Warum heben sich ASTM D8606 und MCCCFP von herkömmlichen Methoden ab?
Die Prüfung flüssiger Abfälle auf ihren Flammpunkt kann schwierig und gefährlich sein, vor allem weil die genaue Zusammensetzung und Flüchtigkeit der Abfälle oft unbekannt sind. Die eraflash-Flammpunktprüfgeräte, die den neu bestätigten Standard ASTM D8606 nutzen, bieten gegenüber herkömmlichen Prüfmethoden mehrere Vorteile:
• Maximale Sicherheit ohne offene Flamme: Herkömmliche Flammpunktprüfgeräte wie Pensky-Martens-Prüfgeräte (ASTM D93) arbeiten oft mit einer offenen Flamme, was bei der Prüfung hochflüchtiger oder unvorhersehbarer flüssiger Abfälle ein erhebliches Risiko darstellt. Im Gegensatz dazu wird die Probe bei der MCCCFP-Methode in einer durchgehend geschlossenen Kammer entzündet, wodurch die Brandgefahr im Labor drastisch reduziert wird.
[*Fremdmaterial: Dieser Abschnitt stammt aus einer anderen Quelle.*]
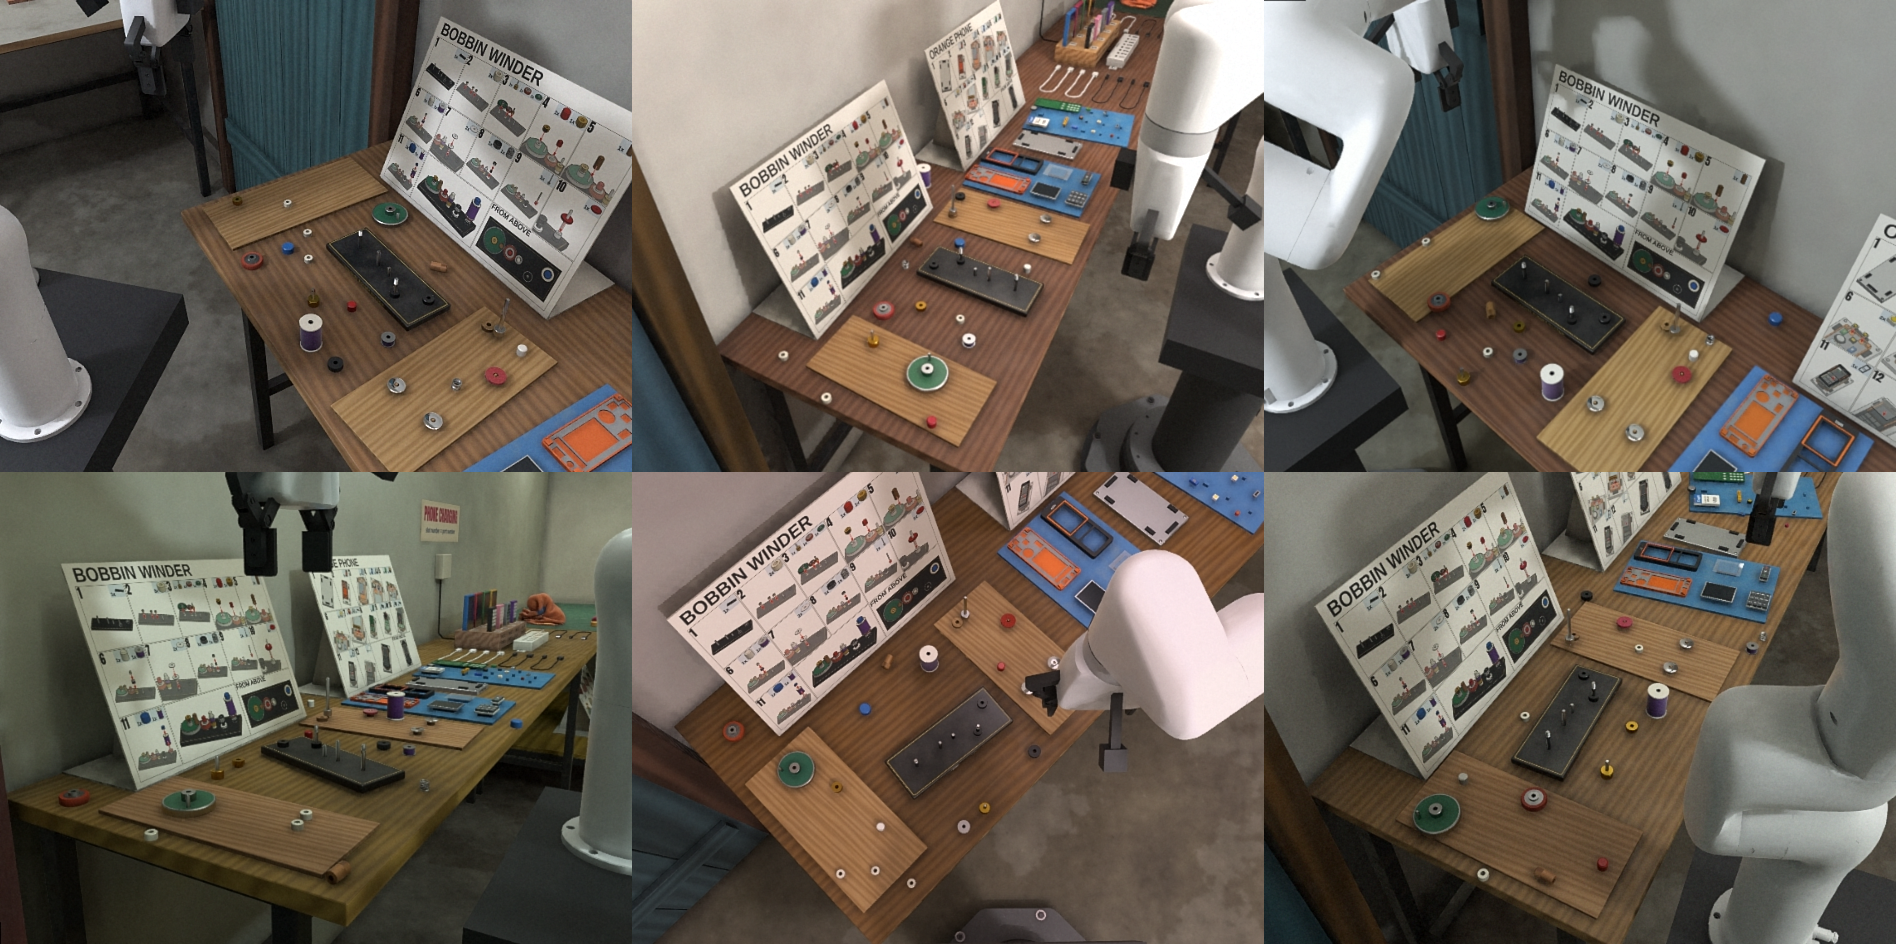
• Minimales Probenvolumen: Herkömmliche Methoden erfordern oft große Mengen an Probenmaterial. Das neue Standardverfahren benötigt für die Prüfung lediglich 2 ml Probe, was einen geringeren Entsorgungsaufwand bedeutet.
• Durchgehend geschlossene Becherkonstruktion: Die Probe wird in eine geschlossene, nicht versiegelte Prüfkammer mit einem Gesamtvolumen von 7 ml gegeben, um sicherzustellen, dass flüchtige Stoffe vor der Zündprüfung nicht leicht entweichen und zu ungenauen Flammpunktergebnissen führen können.
• Hochgradig kontrollierte Zündung und Erfassung: Das Verfahren nutzt einen elektrischen Hochspannungslichtbogen zur Zündung und erfasst den Flammpunkt durch Überwachung eines augenblicklichen Druckanstiegs im Inneren der Prüfkammer, wodurch die Erfassung äußerst präzise und unabhängig von der Beobachtung der Flamme erfolgt.
Mit der Einführung von ASTM D8606 verfügen Laboratorien, die sich mit Umweltanalytik und Abfallwirtschaft befassen, nun über ein standardisiertes, von Natur aus sichereres und hocheffizientes Verfahren zur Durchführung entscheidender Brandrisikobewertungen.